The other member, in hunting (online in this instance) for confirmation of his suspicions that the employee was trying to steal business from the CC, unlawfully accessed his private Facebook page. Posts on the page indeed proved that he had set up a hunting business in opposition with the CC, had actively sought to entice the CC’s clients to hunt with him, and had been disparaging of the CC and the other member.
The employer applied to court to interdict the employee/member from continuing with this clear breach of his fiduciary duties, and the Court had to decide whether or not to allow into evidence printouts of the illegally-obtained Facebook posts. Without them, it seems, the employer would have had no case, so unsurprisingly the employee’s legal team fought long and hard to have them struck out.
No place to hide – be careful what you post!
The Court however allowed the Facebook printouts into evidence and granted the interdict against the employee, holding that –
Accessing the employee’s Facebook account without his permission was indeed both –
- Unlawful, to the extent even of being a criminal offence in terms of the Electronic Communications and Transactions Act (which prohibits any unauthorised access to or interception of “any data” – in this case the CC had illegally accessed the Facebook page via another employee’s knowledge of the password); and
- A breach of the employee’s fundamental constitutional right not to have his right to privacy, including the privacy of his communications, infringed.
Critically however, unlawfully obtained evidence will not necessarily be excluded by a court. Instead, the court has a discretion whether or not to allow it after considering “all relevant factors” such as –
- The extent of the infringement of the other party’s rights,
- The nature and content of the evidence concerned,
- Whether any attempt was made to obtain the information lawfully,
- “The idea that ‘while the pursuit of truth and the exposure of all that tends to veil it is cardinal in working true justice, the courts cannot countenance and the Constitution does not permit unrestrained reliance on the philosophy that the end justifies the means”.
In this case the employee’s duplicity was “compounded by the fact that he had denied that he was acting in this way and had also undertaken not to do so”.

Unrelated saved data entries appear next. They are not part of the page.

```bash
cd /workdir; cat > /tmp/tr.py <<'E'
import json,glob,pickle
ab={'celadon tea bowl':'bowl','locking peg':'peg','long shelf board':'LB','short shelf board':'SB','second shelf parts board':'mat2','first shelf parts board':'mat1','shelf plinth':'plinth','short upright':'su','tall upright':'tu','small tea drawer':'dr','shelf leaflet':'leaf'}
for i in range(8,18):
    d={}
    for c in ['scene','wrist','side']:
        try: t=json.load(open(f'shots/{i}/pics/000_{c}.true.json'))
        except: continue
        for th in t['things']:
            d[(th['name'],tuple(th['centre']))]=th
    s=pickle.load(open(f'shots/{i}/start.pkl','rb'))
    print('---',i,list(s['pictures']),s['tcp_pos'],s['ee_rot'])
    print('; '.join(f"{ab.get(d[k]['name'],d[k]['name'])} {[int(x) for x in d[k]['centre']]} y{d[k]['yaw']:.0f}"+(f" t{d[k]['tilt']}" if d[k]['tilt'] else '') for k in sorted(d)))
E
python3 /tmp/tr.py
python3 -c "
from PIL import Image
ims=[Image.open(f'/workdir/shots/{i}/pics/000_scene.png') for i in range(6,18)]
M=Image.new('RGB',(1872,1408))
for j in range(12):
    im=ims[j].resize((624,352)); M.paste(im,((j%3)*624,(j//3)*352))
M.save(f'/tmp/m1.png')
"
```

His conduct, said the Court, “ought to be exposed and ….. he ought not to be allowed to hide behind his expectation of privacy: it has only been invoked, it seems to me, because he had something to hide”.
The bottom line – our fundamental rights to privacy, as much in cyberspace as in the real world, are by no means absolute. Be careful what you post!
Employers: What about you?
This case is by no means carte blanche for hacking into your partners’ or employees’ Social Media pages. Quite the contrary; online hacking is unlawful with potentially serious consequences in the criminal, civil and labour courts. All it illustrates is that in certain specific circumstances, workplace wrongdoers will find nowhere to hide in our privacy laws. Have in place an employee Social Media policy and take full advice on your specific circumstances.